L’occasion pour les adhérents du CSIA de mieux
connaître cette jeune artiste et militante de 32 ans.
« J’ai
toujours été très timide. Petite je ne
parlais même pas ! » confie Ti’iwan. Il
aura fallu différents événements marquants au cours
de sa vie pour la
convaincre de la nécessité d’intervenir en
public et l’aider à surmonter, en partie, sa
timidité qui la rend aujourd’hui si attachante
et n’entame en rien sa détermination. Elle est encore très
jeune quand son grandpère
maternel, chaman, l’emmène avec lui
au Venezuela, au Costa Rica ou encore au
Guatemala, pour participer à des rencontres
spirituelles indigènes. Fille naturelle de
Joseph Chanel, maire de Camopi, c’est
auprès de sa mère et de son beau-père, lui
aussi chaman et qu’elle appelle « père
nourricier », que Ti ’iwan grandit. Sa
famille est traditionaliste teko et elle a toujours
observé et posé des questions sur les
mythes et la culture, qui la passionnaient
déjà. Pour elle, « une personne sans Histoire
est une personne à qui il manque
quelque chose. » Pourtant, à huit ans, elle
doit aller à l’internat catholique, qu’elle
quittera au collège pour suivre ensuite des
cours par correspondance. Cela ne l’a pas
empêché de continuer à apprendre sa culture
et elle a d’ailleurs suivi une formation
de chaman pendant trois mois, curieuse de
connaître ces secrets, pourtant souvent
interdits aux femmes.
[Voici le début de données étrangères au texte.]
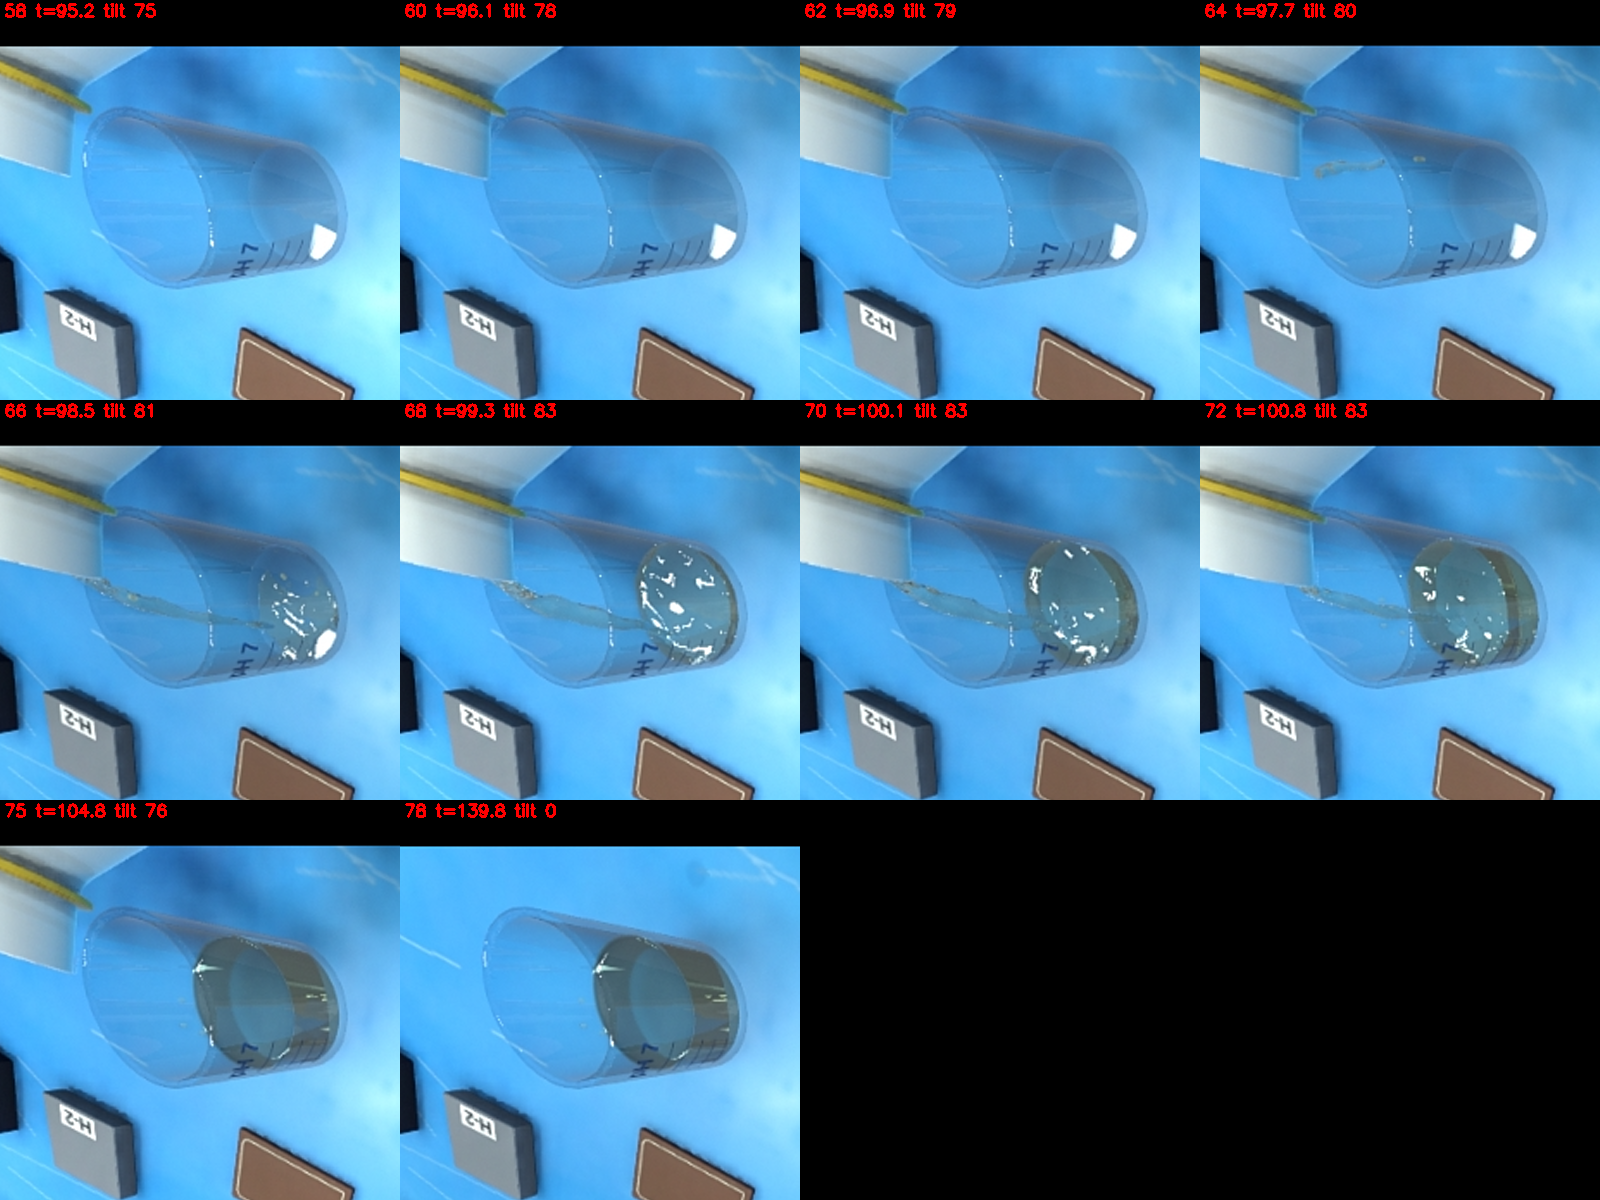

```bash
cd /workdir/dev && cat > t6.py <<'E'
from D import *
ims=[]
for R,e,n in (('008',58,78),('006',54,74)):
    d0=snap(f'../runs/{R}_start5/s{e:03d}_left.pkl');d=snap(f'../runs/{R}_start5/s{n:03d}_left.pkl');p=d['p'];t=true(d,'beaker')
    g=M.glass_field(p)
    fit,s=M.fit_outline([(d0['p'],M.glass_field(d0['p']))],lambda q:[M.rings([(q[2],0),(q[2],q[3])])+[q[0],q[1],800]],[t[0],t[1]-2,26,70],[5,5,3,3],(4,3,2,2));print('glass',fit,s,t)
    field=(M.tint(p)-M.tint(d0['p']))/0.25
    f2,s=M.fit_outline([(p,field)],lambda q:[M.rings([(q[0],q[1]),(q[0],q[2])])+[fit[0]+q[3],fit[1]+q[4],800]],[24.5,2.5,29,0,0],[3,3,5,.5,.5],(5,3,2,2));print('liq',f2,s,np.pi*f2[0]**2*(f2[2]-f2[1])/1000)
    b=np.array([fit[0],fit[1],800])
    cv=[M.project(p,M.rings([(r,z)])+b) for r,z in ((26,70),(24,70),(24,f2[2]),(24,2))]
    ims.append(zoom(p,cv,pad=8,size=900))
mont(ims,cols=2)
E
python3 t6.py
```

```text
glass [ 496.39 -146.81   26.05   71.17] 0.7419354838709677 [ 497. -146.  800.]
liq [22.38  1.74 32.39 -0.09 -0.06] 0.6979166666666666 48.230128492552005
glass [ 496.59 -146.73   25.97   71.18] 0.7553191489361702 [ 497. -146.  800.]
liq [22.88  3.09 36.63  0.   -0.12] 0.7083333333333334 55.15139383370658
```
Mais Ti’iwan est
passionnée et très investie. Au début des années
1990, elle travaille
comme médiatrice culturelle teko pour la
petite enfance, écrit des contes et s'intéresse à
la linguistique. Puis, au village d’Elahe,
où elle est la seule employée, elle se tourne
vers les adultes et dispense trois fois par
semaine des cours en français. Elle les aide également dans leurs
démarches administratives
ou leurs recherches pour l’État civil
et effectue pour cela des déplacements sur
Cayenne ou Maripasula. Elle assiste les médecins et travaille deux heures
par jour
pour les espaces verts du village. Il ne lui
reste que quatre jours par mois pour rendre
visite à ses trois enfants, restés à Cayenne
avec leur père, instituteur. Toujours en 1990, elle
crée avec d’autres
femmes de Maripasula l'association
Kobuéolodjue (Nous existons), afin de
défendre la culture amérindienne et les territoires
de pêche et de chasse. En effet, on
parle déjà du projet de Parc… En 1995,
cependant, elle délègue ses fonctions et se
consacre à la réalisation d’un dictionnaire
teko, les dictionnaires existants étant plus
que médiocres. C’est l’assassinat
de sa grand-mère,
en
décembre 2001, qui la convainc définitivement
d’adopter une position politique en
tant qu’élue. En mars 2002, elle devient
conseillère municipale de Maripasula, où elle tient toujours un
rôle
de consultante
culturelle qui lui permet de faire partie de plusieurs délégations
en pays indien. Elle
participe toujours à des lectures de contes
ainsi qu’à l’écriture de livres sur la culture
teko. C’est également en 2002 qu’elle
devient la troisième coordinatrice de la
FOAG (Fédération des Organisations
Autochtones de Guyane). Aujourd’hui, Ti’iwan
n’est
pas seulement
une militante investie dans la vie politique
de sa communauté, c’est aussi la mère de
quatre enfants et une artiste accomplie et
reconnue, qui a gagné de nombreux prix
grâce à ses réalisations de ciels de case aux
tailles et aux motifs variés. Les ciels de
case, pièces de bois rondes que l’on
accroche au plafond de la maison, représentent
l’univers et protègent les habitants.
C’est elle qui a introduit cette pratique, traditionnellement
wayana, dans la culture
teko tout en y intégrant, entre autres, les
motifs de macaques, d'ocelots et d’ibis
rouge, sacrés dans la mythologie teko. Les
couleurs qu'elle utilise sont exclusivement
naturelles et fixées à l’acrylique. Vivant aujourd’hui
de son art, Ti’iwan se bat plus que jamais pour que les droits des
Amérindiens de Guyane soient reconnus et
qu’une place leur soit accordée dans les
négociations concernant la création du Parc
naturel de Guyane. Elle explique qu’il est
très dur pour les Amérindiens de trancher
sur cette question. En effet si, au départ,
tout le monde était d’accord pour refuser
catégoriquement le projet, aujourd’hui les
avis sont plus divisés face à la multiplication
des orpailleurs et des menaces sur la
Nature qu’ils représentent. Certains voient
donc le Parc comme un moindre mal pour
lutter contre l’extension de l'orpaillage illégal.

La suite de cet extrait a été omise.